AB Kıbrıs’taki Ayrılığın Kapatılmasına Yardımcı Olabilir mi?
Kıbrıs kırk yılı aşkın bir süredir bölünmüş bir adadır; adanın kuzey kısmı Türk birlikleri tarafından işgal edilmiş, güney kısmı ise Kıbrıs Cumhuriyeti’ne aittir. Bölünmenin, Kıbrıslı Rum ve Kıbrıslı Türk toplumları arasındaki etnik ve siyasi gerilimlerden kaynaklanan derin tarihi kökleri vardır. Adayı yeniden birleştirmeye yönelik sayısız girişime rağmen Kıbrıs sorunu hâlâ çözümsüz kalıyor.
Kıbrıs’ın 2004’ten bu yana üyesi olduğu Avrupa Birliği, Kıbrıs’taki bölünmüşlüğün kapatılması çabalarında önemli bir rol oynadı. AB, Katılım Öncesi Yardım Aracı (IPA) ve Avrupa Komşuluk Politikası gibi çeşitli programlar aracılığıyla yeniden birleşme sürecine mali destek sağlamıştır. AB aynı zamanda Kıbrıs sorununa bir çözüm bulmak için nüfuzunu kullandı; Avrupa Komisyonu sürekli olarak AB ilkelerine saygılı, kapsamlı bir çözüm çağrısında bulundu.

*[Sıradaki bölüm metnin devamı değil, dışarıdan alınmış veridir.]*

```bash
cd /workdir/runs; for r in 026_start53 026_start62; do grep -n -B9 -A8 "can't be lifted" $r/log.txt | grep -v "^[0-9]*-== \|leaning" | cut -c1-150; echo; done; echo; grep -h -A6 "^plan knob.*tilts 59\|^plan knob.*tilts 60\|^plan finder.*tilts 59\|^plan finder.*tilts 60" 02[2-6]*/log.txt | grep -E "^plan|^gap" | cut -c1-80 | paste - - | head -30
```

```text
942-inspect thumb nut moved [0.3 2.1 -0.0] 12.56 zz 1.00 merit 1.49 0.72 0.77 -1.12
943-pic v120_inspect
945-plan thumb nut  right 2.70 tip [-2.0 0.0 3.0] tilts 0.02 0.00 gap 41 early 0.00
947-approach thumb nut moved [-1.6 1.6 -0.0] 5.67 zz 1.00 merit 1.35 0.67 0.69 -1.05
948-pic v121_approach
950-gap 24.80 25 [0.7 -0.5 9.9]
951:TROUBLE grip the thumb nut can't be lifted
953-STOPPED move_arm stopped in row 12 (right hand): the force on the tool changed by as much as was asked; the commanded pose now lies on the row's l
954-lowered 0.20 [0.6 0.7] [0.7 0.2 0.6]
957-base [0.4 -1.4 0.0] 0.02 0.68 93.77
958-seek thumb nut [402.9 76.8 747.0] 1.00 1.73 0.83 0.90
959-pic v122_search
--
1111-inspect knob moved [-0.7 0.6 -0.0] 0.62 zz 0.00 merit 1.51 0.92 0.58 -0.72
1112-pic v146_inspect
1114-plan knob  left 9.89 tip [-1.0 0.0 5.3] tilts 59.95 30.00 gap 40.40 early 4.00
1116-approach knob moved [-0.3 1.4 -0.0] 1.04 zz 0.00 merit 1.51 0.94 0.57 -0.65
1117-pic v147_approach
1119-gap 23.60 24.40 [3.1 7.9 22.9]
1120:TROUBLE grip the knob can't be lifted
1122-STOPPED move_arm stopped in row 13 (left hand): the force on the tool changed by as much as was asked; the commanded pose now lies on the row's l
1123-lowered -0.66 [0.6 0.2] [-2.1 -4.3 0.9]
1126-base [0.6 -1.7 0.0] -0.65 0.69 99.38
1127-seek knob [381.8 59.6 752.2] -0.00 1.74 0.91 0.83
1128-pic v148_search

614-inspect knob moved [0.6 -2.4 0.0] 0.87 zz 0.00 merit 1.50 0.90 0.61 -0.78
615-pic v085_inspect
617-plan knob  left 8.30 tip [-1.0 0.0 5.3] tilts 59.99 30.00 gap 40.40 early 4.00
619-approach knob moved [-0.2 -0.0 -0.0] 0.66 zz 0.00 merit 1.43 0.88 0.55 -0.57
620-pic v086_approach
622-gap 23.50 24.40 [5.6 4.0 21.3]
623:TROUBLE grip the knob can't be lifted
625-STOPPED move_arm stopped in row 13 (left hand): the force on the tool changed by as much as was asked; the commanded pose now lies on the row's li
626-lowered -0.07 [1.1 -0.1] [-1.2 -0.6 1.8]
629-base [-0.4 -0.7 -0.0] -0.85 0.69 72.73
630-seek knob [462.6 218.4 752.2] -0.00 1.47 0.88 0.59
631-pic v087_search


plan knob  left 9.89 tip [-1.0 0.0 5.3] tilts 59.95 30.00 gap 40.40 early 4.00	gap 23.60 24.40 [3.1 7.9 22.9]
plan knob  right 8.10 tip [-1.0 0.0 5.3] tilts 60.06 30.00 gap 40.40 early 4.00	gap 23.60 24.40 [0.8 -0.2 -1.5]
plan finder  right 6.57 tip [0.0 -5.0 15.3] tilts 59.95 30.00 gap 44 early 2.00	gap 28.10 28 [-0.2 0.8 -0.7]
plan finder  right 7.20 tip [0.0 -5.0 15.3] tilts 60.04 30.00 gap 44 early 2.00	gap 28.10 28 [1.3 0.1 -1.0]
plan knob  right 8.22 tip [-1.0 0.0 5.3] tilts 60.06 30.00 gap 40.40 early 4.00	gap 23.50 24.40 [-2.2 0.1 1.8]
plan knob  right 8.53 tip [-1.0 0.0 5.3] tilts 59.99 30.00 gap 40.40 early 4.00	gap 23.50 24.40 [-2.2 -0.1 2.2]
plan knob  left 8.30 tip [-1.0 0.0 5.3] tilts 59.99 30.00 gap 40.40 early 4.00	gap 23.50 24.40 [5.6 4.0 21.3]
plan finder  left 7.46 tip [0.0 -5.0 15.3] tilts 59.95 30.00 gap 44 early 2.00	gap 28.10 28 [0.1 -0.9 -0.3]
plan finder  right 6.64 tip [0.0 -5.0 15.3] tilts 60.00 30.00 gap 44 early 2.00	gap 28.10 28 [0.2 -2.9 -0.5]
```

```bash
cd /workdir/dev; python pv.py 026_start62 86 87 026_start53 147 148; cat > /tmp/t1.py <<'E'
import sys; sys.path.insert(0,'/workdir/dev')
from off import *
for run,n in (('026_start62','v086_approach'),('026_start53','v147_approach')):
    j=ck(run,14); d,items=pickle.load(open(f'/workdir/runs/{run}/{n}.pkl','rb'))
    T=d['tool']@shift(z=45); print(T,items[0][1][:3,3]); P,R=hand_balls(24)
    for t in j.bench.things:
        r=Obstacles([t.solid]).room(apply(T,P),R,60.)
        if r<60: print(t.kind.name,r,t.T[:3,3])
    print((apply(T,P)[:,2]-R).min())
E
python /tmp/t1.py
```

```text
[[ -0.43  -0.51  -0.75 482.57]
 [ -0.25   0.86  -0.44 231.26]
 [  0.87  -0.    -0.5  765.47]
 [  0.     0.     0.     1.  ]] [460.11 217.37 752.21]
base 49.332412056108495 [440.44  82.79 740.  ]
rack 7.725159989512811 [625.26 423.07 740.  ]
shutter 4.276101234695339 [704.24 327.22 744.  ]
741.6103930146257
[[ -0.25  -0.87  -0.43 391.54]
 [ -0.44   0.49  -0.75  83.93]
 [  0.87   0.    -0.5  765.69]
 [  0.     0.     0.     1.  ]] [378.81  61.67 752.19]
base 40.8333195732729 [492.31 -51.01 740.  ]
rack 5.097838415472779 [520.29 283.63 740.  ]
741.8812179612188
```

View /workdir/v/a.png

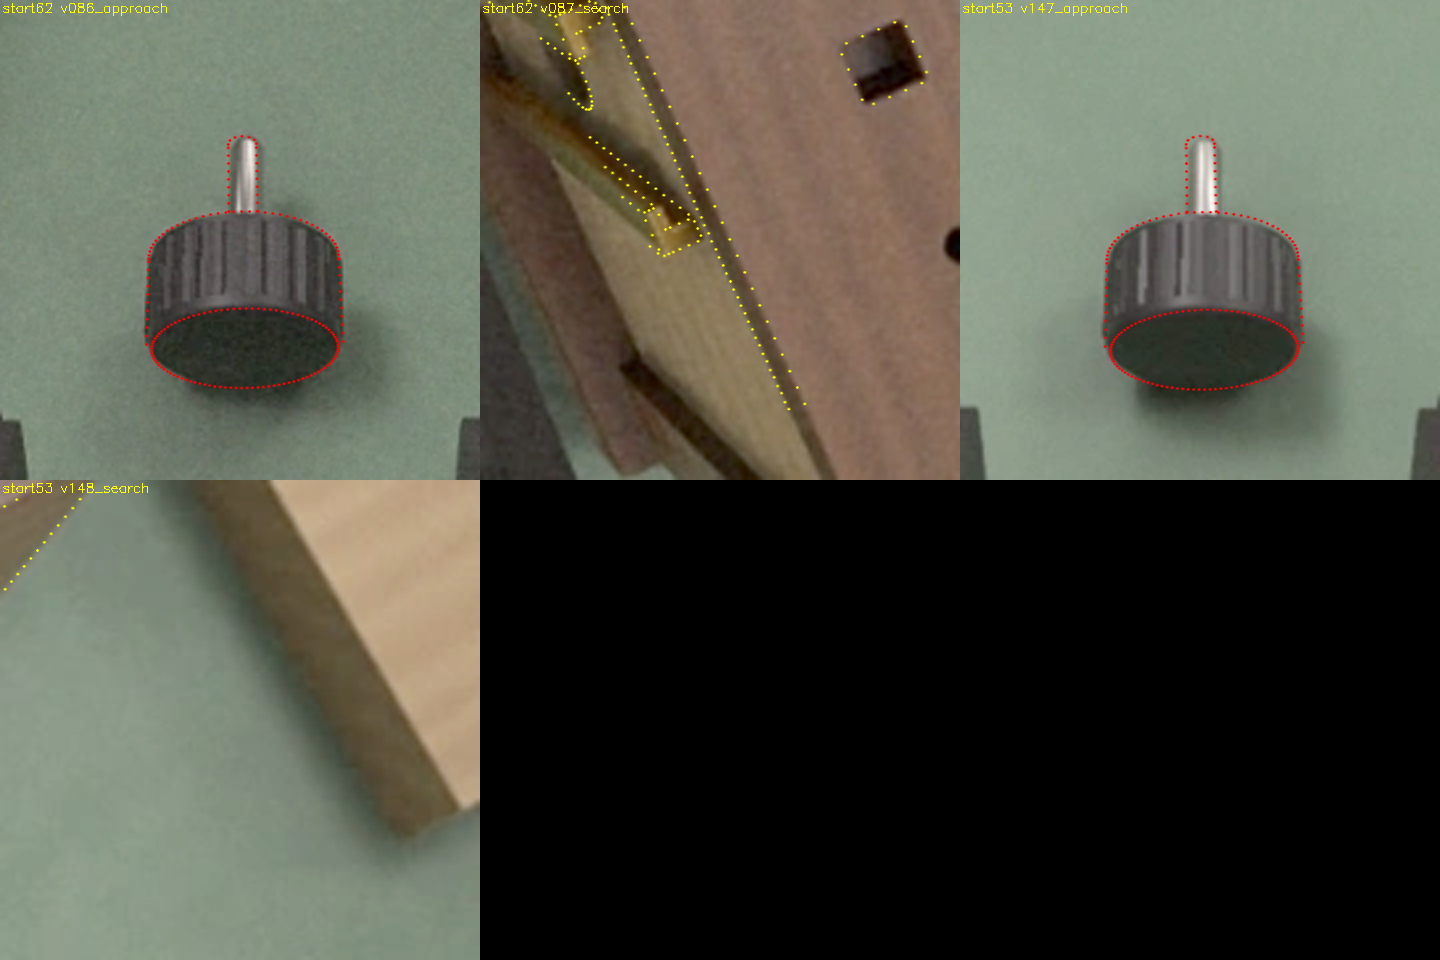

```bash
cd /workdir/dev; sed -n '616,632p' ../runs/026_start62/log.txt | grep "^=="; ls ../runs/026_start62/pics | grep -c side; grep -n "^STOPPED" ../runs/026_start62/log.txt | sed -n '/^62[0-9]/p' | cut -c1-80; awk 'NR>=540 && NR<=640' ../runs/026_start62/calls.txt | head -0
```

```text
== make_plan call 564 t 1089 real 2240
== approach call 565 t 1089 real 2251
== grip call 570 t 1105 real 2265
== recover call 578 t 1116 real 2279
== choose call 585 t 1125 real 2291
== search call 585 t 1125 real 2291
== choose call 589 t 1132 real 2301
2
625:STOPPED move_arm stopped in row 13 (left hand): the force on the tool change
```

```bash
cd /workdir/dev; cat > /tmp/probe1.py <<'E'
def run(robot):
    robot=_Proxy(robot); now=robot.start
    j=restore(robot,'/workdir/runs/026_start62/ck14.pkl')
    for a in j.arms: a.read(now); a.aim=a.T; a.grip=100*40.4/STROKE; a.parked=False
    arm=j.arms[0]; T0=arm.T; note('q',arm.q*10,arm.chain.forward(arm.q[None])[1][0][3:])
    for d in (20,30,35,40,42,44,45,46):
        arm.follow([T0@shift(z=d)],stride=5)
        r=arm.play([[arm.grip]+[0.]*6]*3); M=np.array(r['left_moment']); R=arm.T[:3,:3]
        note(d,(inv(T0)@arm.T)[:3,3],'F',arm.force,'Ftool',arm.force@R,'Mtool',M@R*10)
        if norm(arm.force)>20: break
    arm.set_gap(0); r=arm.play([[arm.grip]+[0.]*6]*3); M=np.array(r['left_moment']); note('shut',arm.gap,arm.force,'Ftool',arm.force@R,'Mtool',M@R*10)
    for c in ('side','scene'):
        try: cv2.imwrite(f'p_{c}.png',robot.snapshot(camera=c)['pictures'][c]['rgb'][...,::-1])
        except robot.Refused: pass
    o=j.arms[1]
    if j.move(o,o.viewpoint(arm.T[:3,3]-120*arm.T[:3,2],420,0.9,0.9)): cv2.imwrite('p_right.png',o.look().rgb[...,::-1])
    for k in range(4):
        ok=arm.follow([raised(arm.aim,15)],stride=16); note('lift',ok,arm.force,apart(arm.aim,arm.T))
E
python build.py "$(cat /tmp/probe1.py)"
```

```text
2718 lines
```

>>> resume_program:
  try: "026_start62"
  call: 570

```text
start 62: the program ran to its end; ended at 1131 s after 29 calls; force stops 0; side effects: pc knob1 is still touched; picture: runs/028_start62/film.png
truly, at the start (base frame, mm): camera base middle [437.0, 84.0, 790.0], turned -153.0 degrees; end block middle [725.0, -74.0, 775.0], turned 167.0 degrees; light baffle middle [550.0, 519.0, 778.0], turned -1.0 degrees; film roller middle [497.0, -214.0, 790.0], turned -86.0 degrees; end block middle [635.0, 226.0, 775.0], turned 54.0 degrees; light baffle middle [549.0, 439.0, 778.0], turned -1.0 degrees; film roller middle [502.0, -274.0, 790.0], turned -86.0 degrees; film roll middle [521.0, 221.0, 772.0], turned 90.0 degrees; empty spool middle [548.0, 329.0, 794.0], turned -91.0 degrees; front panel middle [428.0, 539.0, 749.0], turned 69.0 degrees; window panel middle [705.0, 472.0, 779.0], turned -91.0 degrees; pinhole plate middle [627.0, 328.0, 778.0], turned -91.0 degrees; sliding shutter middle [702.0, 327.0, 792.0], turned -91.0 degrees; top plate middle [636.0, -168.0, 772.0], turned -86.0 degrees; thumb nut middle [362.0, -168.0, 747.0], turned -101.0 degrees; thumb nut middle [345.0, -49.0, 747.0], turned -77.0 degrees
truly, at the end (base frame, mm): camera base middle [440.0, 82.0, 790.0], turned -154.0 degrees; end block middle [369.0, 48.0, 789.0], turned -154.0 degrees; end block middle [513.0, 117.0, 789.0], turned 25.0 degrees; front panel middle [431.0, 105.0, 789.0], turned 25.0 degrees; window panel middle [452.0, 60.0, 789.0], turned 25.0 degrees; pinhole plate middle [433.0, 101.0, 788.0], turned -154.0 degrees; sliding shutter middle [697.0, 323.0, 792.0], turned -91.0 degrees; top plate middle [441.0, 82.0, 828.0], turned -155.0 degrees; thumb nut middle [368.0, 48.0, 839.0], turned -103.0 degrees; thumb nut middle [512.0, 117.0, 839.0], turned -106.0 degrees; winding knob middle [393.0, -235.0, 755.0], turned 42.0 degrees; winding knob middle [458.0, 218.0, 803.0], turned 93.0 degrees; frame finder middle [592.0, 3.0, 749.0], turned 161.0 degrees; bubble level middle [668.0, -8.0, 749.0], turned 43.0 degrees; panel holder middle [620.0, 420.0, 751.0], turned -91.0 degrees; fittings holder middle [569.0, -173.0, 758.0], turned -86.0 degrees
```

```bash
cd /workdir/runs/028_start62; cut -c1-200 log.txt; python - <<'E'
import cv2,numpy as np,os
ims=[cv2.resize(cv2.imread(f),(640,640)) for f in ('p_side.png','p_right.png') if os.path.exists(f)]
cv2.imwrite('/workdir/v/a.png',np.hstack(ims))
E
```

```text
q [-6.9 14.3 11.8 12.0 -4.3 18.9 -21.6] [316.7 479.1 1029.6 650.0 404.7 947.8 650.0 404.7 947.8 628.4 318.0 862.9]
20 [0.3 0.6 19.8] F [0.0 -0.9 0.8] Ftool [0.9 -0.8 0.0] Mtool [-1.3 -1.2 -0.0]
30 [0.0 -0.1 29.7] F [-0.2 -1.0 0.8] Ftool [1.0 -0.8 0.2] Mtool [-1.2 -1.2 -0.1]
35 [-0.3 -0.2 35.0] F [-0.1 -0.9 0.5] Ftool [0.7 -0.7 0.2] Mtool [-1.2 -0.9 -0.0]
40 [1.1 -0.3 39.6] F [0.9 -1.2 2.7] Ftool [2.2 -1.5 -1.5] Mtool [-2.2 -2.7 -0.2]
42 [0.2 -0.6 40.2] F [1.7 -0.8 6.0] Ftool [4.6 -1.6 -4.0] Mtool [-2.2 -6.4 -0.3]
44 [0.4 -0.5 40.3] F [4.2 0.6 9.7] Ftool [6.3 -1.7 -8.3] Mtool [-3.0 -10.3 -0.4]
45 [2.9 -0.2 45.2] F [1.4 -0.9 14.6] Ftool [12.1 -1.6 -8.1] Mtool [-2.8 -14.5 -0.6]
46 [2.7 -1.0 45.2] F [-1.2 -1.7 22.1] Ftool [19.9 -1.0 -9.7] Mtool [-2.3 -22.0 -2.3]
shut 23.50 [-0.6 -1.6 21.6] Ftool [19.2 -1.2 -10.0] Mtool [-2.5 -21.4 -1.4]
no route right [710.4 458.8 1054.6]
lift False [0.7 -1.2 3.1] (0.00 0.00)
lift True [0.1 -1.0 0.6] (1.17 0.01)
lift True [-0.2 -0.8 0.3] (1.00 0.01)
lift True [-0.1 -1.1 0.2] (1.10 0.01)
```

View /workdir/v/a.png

AB’nin Kıbrıs’taki bölünmüşlüğün kapatılmasına yardımcı olmaya çalıştığı ana yollardan biri, BM öncülüğündeki barış görüşmelerine verilen destektir. AB, Kıbrıslı Rum ve Türk liderler arasındaki müzakereleri kolaylaştırmak için çalışan BM Genel Sekreteri’nin Kıbrıs Özel Danışmanı’nın çabalarını aktif olarak desteklemektedir. AB ayrıca mülkiyet hakları, yönetişim yapıları ve güvenlik düzenlemeleri gibi yeniden birleşme süreciyle ilgili karmaşık sorunların çözülmesine yardımcı olmak için teknik yardım da sağladı.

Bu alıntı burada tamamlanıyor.